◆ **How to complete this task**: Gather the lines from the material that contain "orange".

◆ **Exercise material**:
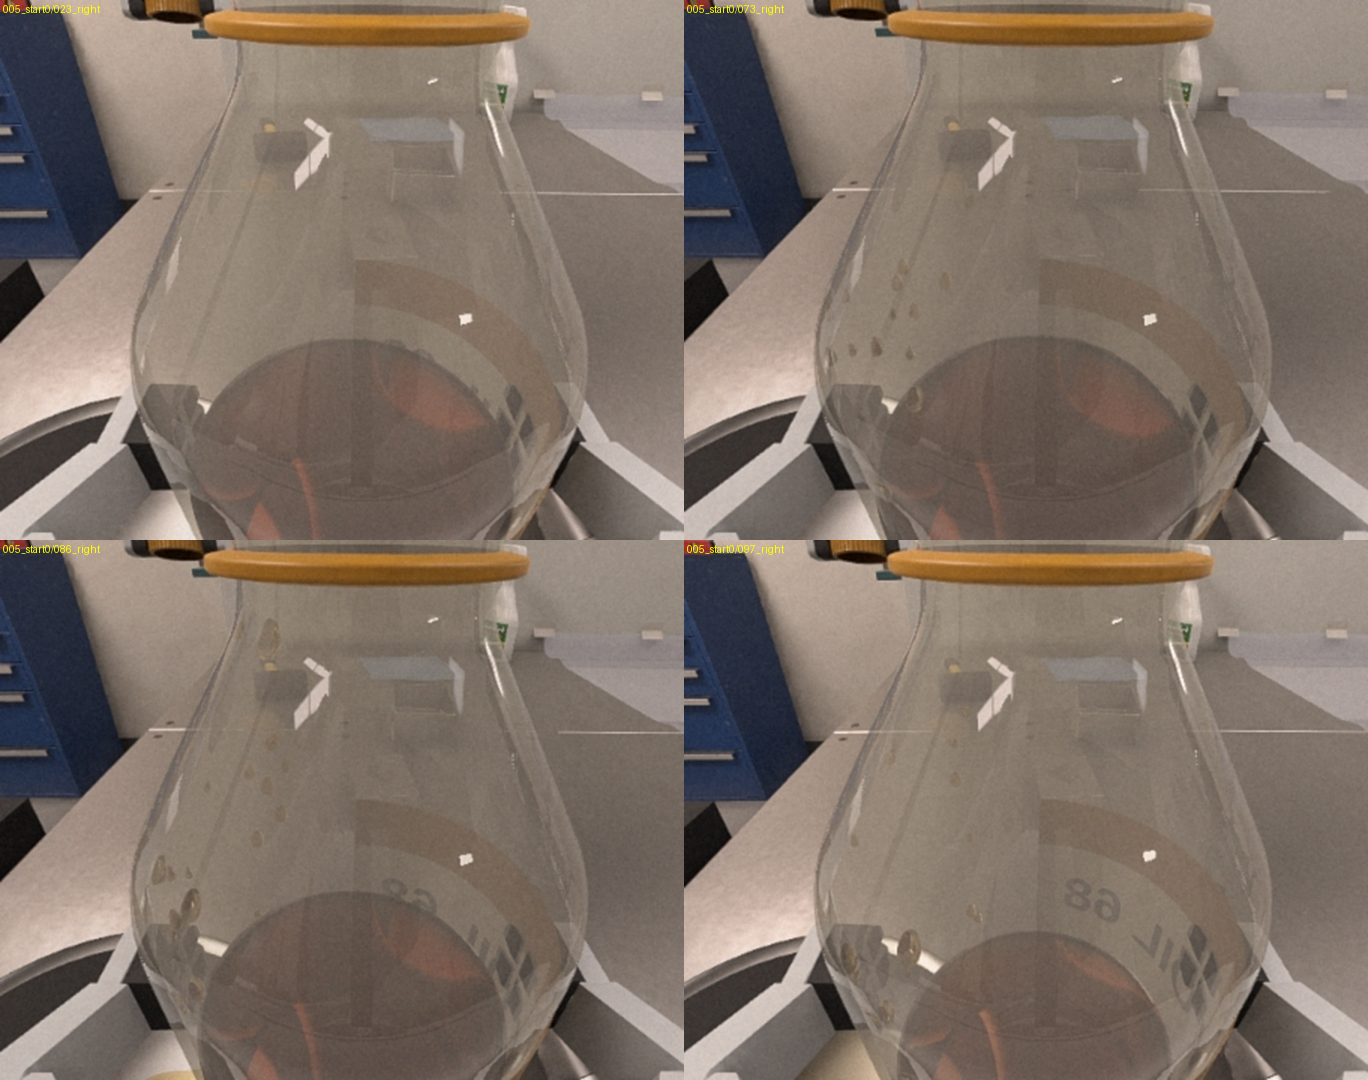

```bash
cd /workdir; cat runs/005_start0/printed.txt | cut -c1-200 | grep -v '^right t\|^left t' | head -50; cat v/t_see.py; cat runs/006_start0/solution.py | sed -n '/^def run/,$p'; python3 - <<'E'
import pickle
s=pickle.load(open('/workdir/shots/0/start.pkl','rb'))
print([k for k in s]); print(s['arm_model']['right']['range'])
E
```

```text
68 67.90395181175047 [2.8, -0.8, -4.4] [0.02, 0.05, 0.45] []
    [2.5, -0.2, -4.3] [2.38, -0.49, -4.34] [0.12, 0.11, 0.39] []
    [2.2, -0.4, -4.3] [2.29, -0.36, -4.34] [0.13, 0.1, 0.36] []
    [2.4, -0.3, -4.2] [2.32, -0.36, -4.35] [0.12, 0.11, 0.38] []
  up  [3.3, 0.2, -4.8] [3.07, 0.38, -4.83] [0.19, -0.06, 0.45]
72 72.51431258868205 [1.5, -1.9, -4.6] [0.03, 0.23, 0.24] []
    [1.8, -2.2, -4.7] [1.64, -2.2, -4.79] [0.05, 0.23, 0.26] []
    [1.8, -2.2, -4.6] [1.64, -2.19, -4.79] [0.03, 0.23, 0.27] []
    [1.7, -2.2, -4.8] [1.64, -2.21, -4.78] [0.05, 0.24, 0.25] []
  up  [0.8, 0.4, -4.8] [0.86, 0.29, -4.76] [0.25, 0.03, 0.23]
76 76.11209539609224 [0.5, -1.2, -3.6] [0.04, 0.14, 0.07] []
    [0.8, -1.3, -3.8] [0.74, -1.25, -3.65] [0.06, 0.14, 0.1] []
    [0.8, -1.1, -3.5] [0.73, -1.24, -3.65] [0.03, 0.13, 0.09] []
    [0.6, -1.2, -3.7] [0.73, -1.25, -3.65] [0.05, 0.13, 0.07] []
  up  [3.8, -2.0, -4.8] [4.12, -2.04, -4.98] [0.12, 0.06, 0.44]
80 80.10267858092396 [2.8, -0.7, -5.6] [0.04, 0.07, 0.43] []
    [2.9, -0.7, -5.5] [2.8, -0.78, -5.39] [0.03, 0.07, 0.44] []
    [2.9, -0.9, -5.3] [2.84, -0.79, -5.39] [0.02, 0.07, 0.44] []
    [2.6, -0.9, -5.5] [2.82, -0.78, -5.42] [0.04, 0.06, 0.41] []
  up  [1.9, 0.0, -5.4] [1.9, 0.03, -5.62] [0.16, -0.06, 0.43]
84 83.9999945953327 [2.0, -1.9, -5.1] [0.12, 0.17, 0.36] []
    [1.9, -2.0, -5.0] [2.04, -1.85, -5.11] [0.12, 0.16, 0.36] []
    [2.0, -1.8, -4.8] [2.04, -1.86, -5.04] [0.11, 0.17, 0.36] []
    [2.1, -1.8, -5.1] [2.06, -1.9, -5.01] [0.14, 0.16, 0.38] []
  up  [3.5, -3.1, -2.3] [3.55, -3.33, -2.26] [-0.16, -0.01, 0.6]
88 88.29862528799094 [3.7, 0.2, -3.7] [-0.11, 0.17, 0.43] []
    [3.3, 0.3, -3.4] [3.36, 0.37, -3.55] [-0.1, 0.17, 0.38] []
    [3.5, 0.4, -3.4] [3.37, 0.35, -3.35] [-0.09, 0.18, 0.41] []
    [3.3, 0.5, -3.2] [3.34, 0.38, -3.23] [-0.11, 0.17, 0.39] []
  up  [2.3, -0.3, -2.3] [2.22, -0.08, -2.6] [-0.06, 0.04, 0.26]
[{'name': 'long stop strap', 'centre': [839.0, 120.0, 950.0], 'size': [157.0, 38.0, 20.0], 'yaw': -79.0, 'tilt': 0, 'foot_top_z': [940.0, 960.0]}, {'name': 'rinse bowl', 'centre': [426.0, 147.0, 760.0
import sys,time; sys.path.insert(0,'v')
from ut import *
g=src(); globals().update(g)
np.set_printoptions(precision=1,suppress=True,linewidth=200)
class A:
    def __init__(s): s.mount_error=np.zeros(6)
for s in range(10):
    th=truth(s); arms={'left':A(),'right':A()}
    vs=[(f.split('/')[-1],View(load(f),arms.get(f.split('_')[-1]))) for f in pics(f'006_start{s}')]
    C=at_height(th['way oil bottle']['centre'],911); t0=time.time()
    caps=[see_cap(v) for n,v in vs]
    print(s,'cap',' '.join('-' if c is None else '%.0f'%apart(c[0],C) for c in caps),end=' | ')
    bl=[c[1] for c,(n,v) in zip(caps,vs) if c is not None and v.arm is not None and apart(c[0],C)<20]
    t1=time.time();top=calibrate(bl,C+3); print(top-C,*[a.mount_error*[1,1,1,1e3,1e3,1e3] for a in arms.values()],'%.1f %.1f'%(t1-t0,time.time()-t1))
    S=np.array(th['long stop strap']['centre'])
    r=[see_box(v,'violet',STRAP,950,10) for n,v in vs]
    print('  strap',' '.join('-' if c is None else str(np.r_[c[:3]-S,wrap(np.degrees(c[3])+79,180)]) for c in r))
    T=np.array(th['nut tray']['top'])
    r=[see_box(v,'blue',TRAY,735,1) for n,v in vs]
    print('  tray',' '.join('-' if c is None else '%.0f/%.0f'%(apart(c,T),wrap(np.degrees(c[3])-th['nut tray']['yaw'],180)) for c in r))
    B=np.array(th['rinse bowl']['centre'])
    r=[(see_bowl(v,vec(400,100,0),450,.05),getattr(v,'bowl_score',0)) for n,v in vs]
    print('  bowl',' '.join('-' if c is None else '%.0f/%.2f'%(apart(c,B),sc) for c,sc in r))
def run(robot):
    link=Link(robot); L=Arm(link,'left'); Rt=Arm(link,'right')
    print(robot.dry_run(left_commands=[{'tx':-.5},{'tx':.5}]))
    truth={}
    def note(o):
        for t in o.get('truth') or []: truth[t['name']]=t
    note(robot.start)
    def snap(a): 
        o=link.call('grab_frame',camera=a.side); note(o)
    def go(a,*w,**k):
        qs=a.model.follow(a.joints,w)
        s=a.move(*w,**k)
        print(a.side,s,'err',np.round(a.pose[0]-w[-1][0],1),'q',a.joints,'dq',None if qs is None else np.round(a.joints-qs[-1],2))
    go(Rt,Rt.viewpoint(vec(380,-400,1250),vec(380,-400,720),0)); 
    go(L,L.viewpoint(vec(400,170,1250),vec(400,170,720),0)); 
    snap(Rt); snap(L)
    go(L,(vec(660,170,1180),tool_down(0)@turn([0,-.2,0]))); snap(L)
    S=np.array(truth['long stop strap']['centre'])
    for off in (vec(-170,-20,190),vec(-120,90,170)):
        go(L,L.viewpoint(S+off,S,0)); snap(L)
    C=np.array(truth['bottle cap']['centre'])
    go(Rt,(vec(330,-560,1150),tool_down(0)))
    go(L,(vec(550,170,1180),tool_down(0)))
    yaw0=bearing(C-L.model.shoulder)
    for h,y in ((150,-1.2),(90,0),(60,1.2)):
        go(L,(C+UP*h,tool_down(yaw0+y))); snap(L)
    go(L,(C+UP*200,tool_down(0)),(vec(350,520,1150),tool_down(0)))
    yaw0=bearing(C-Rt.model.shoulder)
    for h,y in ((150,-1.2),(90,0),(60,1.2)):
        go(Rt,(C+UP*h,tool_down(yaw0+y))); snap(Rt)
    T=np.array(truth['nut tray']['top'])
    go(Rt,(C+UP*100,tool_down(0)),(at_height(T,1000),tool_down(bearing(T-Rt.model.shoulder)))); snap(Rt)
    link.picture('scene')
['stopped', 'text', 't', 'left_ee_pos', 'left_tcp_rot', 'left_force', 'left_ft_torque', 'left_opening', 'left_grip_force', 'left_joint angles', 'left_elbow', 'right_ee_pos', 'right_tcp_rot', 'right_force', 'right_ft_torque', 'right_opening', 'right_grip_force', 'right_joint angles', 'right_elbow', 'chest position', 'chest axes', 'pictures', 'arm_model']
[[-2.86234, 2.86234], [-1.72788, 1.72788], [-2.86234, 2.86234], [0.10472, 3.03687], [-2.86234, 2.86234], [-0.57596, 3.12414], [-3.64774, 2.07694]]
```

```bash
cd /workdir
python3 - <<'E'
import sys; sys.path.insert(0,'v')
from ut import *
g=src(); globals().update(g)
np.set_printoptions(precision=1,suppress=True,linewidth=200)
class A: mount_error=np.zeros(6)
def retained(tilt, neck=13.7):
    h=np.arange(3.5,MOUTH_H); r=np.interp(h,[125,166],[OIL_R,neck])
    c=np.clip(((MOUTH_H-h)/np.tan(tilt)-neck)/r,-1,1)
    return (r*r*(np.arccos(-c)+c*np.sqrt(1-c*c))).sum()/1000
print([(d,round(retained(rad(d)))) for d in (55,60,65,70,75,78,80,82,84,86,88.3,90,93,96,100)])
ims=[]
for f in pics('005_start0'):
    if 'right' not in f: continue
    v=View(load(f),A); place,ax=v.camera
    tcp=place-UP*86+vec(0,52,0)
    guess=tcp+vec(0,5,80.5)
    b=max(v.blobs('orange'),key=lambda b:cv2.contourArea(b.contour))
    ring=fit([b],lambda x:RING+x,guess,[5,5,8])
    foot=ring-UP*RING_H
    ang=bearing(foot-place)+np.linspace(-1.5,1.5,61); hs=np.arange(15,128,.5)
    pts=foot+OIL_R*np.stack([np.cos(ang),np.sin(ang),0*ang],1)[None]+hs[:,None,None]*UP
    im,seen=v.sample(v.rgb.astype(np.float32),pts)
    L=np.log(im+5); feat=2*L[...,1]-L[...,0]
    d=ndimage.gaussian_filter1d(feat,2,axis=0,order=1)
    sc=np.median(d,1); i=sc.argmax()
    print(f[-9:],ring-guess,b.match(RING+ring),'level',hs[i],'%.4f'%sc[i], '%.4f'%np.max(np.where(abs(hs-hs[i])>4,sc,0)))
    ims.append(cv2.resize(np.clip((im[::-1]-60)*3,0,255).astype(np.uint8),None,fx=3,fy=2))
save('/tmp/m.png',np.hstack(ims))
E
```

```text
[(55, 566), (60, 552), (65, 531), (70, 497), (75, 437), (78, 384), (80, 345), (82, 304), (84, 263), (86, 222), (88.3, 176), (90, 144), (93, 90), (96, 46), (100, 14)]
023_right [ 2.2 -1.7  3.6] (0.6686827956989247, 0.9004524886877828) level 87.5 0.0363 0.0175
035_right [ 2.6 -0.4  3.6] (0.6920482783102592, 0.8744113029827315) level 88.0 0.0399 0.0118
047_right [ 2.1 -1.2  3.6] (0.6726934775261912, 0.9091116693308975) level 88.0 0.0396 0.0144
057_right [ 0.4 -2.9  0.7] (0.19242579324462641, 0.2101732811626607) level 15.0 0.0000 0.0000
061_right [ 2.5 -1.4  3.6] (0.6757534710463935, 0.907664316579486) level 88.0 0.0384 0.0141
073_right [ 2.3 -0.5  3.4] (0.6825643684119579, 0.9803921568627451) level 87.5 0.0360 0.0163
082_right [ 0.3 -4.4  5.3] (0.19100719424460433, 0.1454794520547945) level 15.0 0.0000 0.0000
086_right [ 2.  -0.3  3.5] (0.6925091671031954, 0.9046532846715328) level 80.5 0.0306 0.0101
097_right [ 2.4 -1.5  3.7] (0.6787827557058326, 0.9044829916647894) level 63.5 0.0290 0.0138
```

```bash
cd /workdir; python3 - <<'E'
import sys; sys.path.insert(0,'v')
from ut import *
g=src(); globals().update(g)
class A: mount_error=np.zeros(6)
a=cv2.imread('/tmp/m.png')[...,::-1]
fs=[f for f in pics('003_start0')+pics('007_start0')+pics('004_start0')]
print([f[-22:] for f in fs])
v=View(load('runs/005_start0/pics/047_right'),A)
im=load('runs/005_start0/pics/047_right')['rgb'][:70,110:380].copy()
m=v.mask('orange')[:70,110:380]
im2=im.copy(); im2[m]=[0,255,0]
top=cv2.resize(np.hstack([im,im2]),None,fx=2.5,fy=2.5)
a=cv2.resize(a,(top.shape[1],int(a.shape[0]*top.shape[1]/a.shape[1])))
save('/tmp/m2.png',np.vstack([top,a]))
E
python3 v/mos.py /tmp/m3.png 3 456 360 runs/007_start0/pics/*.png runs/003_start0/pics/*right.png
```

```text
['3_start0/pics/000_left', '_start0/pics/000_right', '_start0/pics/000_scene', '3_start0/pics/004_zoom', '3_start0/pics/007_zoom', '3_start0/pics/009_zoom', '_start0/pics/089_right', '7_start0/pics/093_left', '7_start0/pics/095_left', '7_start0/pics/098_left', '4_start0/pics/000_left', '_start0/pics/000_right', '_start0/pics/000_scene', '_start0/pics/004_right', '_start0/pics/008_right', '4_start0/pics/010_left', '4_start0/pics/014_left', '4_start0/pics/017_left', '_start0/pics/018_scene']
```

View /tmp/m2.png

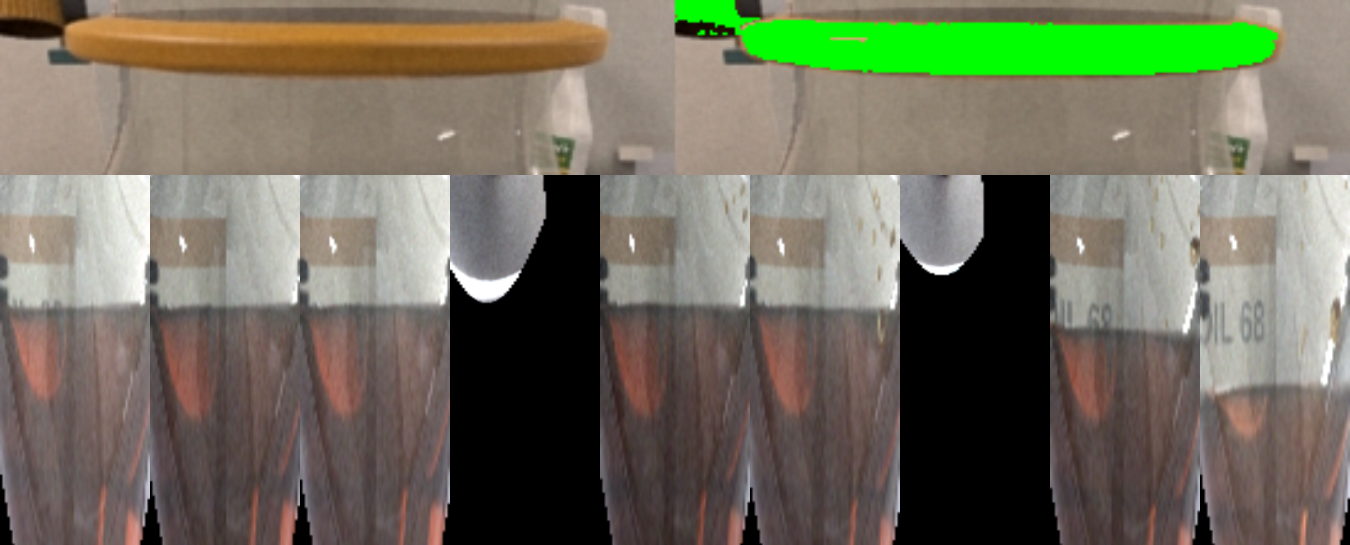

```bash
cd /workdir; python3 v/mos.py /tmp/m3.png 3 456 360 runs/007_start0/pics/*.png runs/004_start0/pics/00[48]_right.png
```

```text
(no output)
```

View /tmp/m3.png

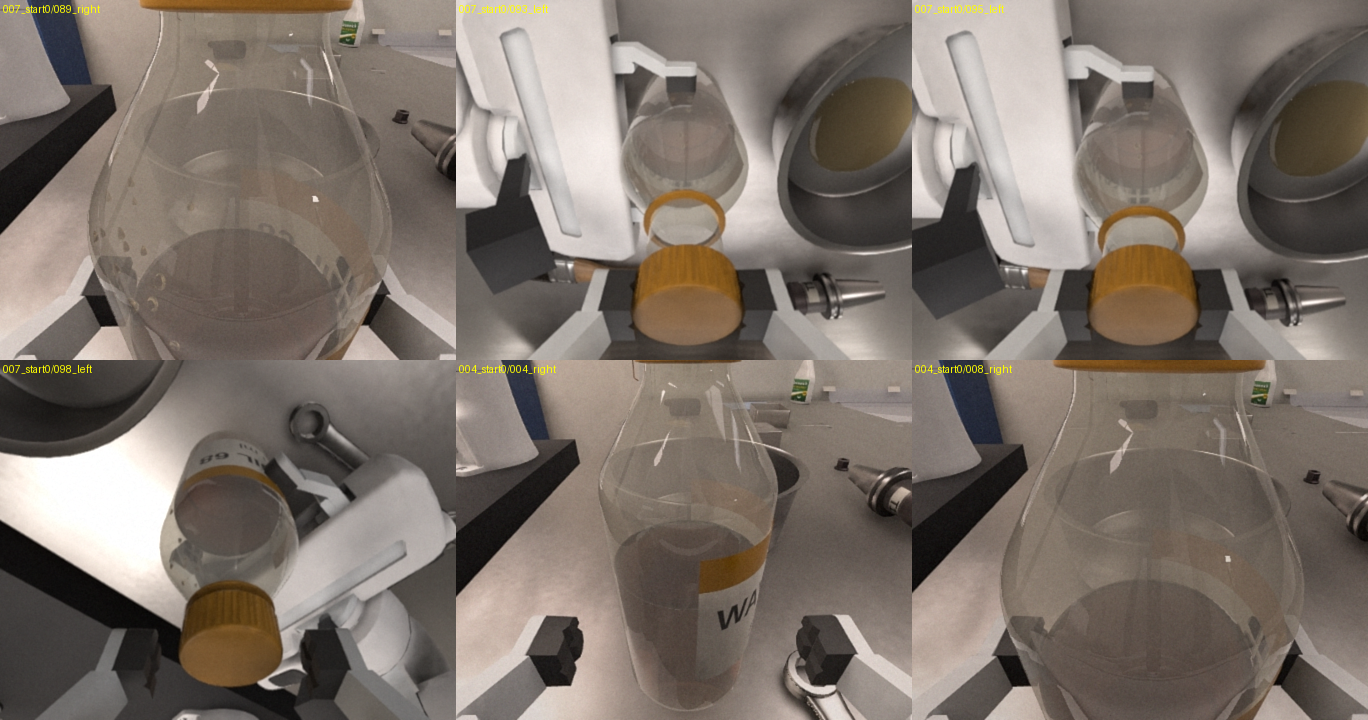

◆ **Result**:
    b=max(v.blobs('orange'),key=lambda b:cv2.contourArea(b.contour))
m=v.mask('orange')[:70,110:380]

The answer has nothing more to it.